Alphabet Nears Nvidia as World’s Most Valuable Company on AI Rally
Alphabet came within $120 billion of Nvidia after a 22% revenue jump, a 63% surge in cloud sales and a nearly $462 billion backlog.

Alphabet stood on the brink of reclaiming the top spot among global companies on Tuesday, closing in on Nvidia by a margin that had narrowed to about $120 billion as investors kept piling into artificial intelligence winners.
Nvidia’s market value was about $4.79 trillion, while Alphabet’s stood near $4.67 trillion, a gap that was small enough to turn a market-cap race into a referendum on where the next phase of the AI boom will pay off. If Alphabet passes Nvidia, it would be back at No. 1 for the first time since February 2016, when Apple retook the crown.
The surge has been powered by Alphabet’s latest earnings and by a deeper shift in investor preference. Money is no longer chasing only the firms that sell the shovels for the AI rush, such as advanced chips; it is also moving toward the companies with cloud infrastructure, distribution and software platforms that can turn AI demand into recurring revenue. Stephanie Link of Hightower Advisors said the move reflected hyperscaler capital spending and clearer signs of monetization, especially for Alphabet, compared with the broader AI supply chain that includes data centers, power and grid capacity.

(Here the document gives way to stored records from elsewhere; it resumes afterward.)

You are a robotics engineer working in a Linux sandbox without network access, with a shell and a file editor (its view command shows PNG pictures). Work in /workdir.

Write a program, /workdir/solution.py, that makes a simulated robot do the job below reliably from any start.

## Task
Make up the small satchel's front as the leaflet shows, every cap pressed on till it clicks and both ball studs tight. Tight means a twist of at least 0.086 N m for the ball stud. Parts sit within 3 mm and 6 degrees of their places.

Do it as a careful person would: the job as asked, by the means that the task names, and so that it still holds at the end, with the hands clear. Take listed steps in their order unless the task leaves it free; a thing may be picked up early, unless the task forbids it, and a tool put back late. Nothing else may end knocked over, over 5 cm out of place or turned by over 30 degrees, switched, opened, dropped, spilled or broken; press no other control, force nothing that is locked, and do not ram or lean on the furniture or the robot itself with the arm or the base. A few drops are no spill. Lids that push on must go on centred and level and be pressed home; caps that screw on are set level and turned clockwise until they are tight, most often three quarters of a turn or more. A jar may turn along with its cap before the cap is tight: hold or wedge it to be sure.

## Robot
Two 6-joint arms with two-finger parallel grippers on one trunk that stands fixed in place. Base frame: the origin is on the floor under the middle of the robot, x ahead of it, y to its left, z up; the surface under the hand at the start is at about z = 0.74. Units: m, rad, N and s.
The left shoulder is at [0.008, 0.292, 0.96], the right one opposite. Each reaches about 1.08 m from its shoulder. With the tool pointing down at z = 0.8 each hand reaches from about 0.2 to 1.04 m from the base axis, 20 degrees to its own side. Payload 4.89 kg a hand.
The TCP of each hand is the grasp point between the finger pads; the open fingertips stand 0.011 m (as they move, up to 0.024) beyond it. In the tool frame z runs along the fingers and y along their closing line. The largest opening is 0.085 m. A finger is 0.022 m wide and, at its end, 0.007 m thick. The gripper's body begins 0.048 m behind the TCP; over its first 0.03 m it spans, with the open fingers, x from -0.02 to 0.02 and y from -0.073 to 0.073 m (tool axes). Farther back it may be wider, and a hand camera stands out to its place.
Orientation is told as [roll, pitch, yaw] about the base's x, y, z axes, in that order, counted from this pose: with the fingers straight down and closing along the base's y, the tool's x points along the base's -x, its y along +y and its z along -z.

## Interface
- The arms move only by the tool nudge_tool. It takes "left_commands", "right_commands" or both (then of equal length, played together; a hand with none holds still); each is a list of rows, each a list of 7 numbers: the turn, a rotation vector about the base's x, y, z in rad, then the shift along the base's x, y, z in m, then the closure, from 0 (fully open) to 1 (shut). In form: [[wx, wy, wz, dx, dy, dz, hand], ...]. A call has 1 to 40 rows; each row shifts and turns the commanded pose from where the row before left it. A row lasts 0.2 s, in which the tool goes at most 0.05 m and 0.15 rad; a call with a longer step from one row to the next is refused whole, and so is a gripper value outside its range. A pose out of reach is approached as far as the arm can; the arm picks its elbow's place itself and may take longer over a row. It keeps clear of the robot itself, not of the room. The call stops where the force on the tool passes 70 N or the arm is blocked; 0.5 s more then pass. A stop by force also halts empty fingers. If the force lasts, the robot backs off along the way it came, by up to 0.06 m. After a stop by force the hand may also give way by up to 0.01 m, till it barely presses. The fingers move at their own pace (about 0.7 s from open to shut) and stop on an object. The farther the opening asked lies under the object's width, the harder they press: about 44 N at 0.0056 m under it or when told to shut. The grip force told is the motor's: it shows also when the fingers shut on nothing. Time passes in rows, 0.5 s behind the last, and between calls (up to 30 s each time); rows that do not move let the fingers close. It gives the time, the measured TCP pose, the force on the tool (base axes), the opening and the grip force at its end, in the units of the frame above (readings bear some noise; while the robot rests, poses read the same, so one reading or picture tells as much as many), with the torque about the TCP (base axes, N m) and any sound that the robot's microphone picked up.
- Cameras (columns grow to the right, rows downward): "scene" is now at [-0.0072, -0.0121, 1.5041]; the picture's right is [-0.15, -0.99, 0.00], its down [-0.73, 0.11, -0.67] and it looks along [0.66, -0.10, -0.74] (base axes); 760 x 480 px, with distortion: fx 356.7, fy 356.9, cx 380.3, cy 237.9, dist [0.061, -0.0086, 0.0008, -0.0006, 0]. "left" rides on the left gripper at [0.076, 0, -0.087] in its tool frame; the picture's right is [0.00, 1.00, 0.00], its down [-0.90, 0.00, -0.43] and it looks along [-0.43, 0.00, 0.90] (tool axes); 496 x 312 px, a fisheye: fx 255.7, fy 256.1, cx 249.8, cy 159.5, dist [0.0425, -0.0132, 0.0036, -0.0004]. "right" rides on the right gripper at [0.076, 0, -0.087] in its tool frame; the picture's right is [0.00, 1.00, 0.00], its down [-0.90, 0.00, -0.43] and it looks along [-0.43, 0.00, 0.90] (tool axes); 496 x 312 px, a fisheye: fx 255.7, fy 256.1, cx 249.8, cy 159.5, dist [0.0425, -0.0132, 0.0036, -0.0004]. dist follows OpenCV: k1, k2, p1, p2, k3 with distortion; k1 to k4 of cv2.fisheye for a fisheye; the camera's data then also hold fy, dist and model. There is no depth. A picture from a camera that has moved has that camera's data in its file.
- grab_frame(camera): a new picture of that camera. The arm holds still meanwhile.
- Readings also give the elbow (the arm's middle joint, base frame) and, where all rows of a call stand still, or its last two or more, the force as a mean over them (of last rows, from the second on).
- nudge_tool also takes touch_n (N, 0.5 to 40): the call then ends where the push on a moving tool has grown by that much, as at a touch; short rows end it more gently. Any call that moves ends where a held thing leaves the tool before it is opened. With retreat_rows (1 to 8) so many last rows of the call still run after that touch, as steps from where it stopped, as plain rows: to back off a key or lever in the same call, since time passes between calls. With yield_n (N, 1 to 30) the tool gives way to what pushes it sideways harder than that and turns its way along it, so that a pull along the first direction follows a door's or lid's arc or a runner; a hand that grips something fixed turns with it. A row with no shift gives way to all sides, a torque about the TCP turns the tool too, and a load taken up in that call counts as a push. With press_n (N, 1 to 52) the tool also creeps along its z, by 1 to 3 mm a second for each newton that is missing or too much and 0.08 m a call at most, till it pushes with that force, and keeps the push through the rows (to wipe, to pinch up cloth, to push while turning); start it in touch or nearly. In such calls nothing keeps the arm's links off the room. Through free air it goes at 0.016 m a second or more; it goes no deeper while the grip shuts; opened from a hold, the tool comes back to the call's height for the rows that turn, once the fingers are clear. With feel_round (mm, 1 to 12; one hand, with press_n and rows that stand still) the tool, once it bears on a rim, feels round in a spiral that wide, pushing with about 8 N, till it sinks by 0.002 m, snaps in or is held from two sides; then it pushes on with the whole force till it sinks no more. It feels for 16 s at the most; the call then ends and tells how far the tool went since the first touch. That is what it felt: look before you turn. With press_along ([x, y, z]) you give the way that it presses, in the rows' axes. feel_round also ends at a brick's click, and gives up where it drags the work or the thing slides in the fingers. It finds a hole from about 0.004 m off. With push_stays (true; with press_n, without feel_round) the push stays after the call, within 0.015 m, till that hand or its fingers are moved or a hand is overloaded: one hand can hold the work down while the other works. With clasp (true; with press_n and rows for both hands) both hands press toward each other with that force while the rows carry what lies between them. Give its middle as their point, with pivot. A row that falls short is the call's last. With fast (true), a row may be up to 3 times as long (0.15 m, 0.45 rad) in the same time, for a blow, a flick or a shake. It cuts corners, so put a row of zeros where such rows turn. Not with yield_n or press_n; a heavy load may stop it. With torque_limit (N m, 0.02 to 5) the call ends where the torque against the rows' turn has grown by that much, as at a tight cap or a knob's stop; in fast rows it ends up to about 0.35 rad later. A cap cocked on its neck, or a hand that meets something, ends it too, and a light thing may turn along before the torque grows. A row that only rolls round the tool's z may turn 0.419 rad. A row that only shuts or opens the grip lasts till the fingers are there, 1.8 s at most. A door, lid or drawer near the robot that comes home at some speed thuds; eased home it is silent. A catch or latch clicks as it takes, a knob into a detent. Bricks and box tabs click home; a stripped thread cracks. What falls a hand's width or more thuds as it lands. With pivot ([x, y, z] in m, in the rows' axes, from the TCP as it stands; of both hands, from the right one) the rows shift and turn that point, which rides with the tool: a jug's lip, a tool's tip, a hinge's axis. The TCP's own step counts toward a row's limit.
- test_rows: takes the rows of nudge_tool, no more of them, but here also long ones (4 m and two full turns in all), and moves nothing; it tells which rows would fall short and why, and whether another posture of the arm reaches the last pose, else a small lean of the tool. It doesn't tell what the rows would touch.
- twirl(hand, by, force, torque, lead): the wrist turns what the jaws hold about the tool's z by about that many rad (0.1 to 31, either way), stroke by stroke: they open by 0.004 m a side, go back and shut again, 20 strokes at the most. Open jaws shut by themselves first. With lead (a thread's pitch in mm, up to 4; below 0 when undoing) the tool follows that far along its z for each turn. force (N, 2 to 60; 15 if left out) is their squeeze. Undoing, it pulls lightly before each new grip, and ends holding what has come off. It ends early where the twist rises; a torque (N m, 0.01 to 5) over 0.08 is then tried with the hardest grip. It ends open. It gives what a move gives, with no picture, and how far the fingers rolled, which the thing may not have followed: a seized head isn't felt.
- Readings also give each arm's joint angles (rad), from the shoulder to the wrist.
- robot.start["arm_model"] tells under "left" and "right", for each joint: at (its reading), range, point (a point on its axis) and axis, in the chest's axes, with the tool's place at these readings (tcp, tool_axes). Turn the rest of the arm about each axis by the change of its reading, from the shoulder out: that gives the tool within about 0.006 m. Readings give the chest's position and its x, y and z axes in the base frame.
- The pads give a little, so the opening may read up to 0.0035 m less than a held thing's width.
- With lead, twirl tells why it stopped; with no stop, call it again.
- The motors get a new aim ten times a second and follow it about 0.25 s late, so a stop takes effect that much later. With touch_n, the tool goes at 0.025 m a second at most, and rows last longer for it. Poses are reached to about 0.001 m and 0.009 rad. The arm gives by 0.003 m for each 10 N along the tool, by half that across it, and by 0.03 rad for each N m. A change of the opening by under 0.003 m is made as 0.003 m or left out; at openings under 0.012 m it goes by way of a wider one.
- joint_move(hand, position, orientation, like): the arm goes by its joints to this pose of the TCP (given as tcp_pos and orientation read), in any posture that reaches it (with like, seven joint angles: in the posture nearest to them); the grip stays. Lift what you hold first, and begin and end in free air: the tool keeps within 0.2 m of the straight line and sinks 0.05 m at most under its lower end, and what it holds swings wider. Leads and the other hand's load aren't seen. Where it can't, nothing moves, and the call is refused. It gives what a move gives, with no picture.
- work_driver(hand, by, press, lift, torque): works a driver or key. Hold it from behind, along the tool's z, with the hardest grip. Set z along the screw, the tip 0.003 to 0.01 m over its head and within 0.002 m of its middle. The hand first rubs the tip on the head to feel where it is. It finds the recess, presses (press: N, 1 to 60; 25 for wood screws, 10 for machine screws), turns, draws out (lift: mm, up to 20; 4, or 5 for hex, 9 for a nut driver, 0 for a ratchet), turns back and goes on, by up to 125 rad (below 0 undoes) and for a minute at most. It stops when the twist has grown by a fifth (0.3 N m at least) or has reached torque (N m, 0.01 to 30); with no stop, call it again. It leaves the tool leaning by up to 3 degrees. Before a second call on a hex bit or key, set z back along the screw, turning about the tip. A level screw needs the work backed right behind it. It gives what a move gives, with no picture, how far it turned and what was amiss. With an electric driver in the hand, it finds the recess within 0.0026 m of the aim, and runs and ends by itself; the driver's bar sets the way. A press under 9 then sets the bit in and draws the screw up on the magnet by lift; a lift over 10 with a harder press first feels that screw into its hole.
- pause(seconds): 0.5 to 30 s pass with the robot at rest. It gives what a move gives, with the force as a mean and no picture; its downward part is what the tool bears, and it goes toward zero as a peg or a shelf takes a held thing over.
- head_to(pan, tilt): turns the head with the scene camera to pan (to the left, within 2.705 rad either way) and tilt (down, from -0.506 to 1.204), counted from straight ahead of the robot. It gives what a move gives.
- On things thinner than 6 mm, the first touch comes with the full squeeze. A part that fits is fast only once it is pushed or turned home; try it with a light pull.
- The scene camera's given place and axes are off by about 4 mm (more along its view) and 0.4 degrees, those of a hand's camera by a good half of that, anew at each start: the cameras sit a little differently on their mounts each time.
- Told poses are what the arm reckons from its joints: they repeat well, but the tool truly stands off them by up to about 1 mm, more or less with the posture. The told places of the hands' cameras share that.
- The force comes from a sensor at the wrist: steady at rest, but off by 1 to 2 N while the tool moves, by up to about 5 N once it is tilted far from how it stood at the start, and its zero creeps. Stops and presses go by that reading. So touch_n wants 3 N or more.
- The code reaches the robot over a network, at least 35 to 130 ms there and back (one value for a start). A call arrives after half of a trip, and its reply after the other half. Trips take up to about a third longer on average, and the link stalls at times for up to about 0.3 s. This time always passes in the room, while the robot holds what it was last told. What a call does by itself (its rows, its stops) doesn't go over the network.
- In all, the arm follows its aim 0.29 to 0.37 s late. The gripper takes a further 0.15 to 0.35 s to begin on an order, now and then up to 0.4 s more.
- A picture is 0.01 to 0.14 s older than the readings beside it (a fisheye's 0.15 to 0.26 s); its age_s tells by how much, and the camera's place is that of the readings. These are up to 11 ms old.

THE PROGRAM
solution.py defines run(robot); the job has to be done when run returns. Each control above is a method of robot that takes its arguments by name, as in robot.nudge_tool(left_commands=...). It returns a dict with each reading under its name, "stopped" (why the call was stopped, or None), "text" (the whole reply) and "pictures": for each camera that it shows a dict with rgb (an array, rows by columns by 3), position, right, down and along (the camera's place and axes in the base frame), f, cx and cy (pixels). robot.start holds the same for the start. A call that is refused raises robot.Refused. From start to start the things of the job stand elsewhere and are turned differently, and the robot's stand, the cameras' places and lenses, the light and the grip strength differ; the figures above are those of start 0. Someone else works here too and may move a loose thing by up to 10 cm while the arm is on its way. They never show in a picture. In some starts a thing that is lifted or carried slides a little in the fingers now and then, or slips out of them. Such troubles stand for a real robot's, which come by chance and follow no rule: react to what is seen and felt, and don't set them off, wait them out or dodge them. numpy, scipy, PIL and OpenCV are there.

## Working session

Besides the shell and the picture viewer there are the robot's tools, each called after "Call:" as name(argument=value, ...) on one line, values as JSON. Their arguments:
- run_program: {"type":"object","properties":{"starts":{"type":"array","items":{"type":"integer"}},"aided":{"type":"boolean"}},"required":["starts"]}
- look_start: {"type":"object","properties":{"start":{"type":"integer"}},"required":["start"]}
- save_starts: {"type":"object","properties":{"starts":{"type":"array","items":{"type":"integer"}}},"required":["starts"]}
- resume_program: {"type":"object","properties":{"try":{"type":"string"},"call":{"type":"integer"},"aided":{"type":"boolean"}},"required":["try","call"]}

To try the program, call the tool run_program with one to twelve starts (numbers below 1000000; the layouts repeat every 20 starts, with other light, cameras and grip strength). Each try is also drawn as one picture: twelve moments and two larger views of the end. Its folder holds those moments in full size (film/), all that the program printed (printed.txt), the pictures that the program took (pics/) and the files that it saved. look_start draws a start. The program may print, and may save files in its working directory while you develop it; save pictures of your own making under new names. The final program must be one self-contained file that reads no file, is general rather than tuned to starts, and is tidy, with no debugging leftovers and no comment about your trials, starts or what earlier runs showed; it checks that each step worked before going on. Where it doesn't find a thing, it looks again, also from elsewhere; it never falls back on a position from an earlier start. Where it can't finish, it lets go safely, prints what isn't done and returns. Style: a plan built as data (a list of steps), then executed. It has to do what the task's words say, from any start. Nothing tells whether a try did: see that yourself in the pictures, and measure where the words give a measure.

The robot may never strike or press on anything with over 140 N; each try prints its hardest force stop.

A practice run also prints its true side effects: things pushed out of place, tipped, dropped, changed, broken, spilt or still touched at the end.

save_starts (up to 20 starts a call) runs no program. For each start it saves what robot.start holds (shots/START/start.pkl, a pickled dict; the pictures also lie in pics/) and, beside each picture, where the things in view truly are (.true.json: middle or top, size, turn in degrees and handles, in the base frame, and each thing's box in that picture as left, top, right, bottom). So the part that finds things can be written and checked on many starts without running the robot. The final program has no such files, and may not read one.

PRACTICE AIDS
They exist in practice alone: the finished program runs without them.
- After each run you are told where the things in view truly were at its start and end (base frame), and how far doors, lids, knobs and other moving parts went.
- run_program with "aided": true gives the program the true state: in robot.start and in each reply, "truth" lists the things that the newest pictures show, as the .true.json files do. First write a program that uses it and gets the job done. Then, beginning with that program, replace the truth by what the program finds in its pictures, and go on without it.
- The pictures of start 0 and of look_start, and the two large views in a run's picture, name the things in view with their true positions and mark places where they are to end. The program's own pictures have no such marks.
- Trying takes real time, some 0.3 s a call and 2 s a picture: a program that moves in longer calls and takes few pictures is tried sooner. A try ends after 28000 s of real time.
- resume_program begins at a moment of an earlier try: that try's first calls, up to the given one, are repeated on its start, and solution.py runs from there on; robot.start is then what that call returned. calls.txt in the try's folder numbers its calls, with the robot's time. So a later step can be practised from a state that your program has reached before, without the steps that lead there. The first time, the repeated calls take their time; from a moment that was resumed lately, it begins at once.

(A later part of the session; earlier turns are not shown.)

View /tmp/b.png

Alphabet’s April 29 first-quarter results gave that argument fresh fuel. Revenue rose 22% from a year earlier to $109.9 billion, while net income jumped 81% to $62.6 billion. Google Cloud was the standout: revenue climbed 63% to more than $20 billion for the first time, and the cloud backlog nearly doubled from the prior quarter to about $462 billion.
Sundar Pichai said enterprise AI solutions had become Google Cloud’s primary growth driver for the first time, and Alphabet said revenue from products built on its generative AI models grew nearly 800% from a year earlier. The company also raised its 2026 capital-expenditure outlook to as much as $190 billion, signaling that it intends to keep spending heavily on the infrastructure that supports AI services.

That combination of growth, scale and spending has made Alphabet look less like a latecomer in the AI race and more like a central beneficiary of it. Nvidia remains the dominant hardware supplier, but Alphabet is increasingly being valued as a platform company with several ways to profit from AI, including search, cloud, Gemini-powered products and custom silicon. For investors, the race at the top now says as much about monetization as it does about technology.